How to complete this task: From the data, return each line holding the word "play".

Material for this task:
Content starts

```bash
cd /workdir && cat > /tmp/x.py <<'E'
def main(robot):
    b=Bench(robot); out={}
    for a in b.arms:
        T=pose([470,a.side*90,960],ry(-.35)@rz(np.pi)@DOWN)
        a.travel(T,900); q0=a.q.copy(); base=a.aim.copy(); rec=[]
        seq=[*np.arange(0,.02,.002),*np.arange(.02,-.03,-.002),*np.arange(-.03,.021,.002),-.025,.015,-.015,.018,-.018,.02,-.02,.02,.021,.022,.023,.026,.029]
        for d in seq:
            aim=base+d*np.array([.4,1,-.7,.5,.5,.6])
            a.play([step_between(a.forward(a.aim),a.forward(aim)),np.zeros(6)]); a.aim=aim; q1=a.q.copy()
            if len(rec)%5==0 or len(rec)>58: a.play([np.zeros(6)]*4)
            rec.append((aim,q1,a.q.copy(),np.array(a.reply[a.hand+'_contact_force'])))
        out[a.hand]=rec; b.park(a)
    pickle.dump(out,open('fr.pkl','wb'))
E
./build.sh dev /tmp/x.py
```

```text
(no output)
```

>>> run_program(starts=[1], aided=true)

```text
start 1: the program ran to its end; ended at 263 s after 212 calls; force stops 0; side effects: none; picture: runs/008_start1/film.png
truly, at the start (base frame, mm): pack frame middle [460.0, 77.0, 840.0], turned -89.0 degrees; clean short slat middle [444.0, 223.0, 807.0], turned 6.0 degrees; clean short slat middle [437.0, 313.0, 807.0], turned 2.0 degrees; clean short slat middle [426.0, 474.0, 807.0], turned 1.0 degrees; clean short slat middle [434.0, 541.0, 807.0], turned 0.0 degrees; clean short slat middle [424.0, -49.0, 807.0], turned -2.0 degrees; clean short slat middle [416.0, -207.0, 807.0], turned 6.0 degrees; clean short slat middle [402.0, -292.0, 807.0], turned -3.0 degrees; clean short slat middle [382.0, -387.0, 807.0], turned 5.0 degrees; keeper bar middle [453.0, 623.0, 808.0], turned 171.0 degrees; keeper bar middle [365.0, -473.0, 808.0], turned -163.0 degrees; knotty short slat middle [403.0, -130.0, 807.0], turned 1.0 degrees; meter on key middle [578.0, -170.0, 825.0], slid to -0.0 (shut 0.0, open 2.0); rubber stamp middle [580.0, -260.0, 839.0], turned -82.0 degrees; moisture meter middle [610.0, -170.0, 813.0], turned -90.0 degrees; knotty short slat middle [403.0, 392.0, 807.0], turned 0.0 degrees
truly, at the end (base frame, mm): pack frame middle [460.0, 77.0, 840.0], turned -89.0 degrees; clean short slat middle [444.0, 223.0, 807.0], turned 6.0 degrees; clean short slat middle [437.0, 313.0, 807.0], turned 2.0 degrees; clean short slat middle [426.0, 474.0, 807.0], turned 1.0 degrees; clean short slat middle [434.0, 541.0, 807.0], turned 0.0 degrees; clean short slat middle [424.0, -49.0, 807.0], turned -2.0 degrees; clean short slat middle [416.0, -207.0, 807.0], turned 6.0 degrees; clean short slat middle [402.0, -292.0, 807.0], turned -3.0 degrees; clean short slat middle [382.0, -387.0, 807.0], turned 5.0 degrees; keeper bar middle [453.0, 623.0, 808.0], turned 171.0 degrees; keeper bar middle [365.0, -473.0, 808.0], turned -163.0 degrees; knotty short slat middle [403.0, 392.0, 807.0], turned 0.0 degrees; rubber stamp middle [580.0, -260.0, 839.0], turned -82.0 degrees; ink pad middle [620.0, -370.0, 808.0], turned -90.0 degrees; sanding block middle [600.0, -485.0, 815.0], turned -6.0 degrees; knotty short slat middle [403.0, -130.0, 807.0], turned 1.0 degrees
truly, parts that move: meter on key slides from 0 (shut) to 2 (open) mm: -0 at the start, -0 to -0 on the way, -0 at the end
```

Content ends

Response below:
            a.play([step_between(a.forward(a.aim),a.forward(aim)),np.zeros(6)]); a.aim=aim; q1=a.q.copy()
            if len(rec)%5==0 or len(rec)>58: a.play([np.zeros(6)]*4)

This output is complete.